National Zoo officials said Monday that preliminary necropsy results from the zoo's recently deceased panda cub show that the cub had fluid in its abdomen and some abnormalities in the liver.
Chief Veterinarian Suzan Murray said the free fluid in the abdomen was abnormal for a cub. The cub — which was unnamed — weighed just under 100 grams, had nursed and had a coat that was "just beautiful," Murray said.
The cub is believed to have been a female, Murray said, since it seemed to be developing ovary-like tissue.
There was no evidence of external trauma to the cub, meaning that her death wasn't caused by a crush injury. But the abnormalities of the cub's liver, which is about the size of a kidney bean, gave zookeepers pause.

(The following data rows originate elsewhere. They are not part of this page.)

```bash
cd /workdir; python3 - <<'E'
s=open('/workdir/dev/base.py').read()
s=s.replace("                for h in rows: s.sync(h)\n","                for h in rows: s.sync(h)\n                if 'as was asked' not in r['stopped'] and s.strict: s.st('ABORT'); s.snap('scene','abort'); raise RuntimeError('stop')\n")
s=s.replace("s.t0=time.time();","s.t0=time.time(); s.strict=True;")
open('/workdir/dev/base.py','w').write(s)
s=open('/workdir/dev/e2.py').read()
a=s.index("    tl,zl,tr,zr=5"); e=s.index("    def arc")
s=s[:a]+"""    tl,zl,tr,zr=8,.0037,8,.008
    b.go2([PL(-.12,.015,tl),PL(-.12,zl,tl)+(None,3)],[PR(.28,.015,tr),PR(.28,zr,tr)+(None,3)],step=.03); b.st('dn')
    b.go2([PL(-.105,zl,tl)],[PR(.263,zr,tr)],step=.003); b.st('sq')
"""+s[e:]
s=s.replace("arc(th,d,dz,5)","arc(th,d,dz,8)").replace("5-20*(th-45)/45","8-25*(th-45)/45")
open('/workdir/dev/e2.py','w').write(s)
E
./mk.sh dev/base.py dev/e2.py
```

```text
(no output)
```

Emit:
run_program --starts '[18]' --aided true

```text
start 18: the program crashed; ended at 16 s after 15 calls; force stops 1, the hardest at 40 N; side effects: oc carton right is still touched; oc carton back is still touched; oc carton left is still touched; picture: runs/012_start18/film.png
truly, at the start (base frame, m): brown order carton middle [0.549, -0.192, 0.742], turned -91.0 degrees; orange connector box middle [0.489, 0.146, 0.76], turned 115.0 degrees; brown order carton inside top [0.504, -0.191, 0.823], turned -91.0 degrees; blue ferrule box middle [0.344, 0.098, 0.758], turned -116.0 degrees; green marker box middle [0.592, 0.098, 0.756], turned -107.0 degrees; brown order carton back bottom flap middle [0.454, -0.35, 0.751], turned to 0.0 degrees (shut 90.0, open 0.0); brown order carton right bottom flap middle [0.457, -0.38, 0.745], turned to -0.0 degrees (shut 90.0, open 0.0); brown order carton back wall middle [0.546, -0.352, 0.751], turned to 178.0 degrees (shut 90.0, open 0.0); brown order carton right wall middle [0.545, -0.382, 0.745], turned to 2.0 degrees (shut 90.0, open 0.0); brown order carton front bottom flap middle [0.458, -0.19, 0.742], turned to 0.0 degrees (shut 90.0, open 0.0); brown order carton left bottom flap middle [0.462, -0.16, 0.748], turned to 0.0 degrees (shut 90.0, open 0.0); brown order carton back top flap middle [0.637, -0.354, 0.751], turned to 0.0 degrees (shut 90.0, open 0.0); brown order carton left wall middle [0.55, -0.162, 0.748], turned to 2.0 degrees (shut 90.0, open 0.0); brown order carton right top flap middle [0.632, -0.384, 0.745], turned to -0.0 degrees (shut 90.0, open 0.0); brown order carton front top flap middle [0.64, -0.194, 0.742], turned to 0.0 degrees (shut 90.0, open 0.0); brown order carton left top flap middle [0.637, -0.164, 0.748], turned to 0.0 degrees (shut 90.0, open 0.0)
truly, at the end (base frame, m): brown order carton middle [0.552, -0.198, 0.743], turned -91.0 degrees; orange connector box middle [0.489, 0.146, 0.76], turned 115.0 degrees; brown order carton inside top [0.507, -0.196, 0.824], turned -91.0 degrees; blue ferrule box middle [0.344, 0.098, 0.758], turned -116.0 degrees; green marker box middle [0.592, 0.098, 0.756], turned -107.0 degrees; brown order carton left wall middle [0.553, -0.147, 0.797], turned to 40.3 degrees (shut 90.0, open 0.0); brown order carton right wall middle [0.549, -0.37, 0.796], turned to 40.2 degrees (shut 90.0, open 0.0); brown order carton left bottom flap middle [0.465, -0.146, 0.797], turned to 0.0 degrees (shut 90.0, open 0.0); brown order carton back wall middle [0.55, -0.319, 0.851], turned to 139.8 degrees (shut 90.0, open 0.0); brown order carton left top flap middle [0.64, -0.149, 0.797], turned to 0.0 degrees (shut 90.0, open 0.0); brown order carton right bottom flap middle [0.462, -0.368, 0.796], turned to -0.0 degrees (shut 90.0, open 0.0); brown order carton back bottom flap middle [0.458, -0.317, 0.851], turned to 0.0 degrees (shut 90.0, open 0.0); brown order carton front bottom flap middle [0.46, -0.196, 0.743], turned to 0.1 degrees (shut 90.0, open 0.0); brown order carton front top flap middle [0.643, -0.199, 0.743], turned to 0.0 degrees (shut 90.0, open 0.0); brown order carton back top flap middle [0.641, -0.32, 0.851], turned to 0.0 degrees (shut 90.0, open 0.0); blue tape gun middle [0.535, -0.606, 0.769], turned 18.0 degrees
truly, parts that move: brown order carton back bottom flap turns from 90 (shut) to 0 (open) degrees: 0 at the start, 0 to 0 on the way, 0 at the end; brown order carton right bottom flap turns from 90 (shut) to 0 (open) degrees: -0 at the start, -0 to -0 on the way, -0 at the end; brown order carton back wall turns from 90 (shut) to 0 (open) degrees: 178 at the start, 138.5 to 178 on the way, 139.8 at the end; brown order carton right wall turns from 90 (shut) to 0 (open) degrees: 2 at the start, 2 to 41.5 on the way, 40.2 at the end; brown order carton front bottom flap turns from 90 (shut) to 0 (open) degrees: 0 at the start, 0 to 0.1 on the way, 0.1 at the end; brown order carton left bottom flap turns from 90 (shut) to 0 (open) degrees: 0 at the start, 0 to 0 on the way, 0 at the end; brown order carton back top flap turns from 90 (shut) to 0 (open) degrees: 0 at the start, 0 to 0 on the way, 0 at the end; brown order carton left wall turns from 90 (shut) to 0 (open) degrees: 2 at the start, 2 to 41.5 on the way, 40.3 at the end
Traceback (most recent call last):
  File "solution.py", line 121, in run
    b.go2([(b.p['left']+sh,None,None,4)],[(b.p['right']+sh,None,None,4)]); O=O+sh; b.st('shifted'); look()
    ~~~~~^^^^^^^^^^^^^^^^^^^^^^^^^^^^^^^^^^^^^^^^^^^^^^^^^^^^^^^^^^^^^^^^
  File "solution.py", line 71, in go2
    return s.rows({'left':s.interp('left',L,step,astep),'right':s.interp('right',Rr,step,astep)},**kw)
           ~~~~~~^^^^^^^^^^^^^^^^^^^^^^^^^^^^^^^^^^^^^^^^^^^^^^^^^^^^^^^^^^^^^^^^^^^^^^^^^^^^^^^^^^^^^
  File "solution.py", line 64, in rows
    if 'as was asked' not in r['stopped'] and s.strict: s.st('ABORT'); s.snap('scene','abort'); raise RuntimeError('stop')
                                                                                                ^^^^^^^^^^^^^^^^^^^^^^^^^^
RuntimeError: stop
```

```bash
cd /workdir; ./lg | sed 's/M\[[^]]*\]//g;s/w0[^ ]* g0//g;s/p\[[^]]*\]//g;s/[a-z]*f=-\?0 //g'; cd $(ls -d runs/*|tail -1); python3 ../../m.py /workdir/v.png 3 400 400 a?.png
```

“The liver -- by palpation, by touching -- felt a little bit hard in places, and it also appeared abnormal,” Murray said. She added, "Typically, livers have a very uniform color." But she was hesitant to blame the liver for the death.
"Nothing suggests in hindsight that we would do anything differently," said Zoo Director Dennis Kelly.
A necropsy on the cub will be completed within two weeks, and officials expect to have a definitive answer on the cause of death. Panda cubs are about the size of a stick of butter at birth and are susceptible to infections and fatal injuries.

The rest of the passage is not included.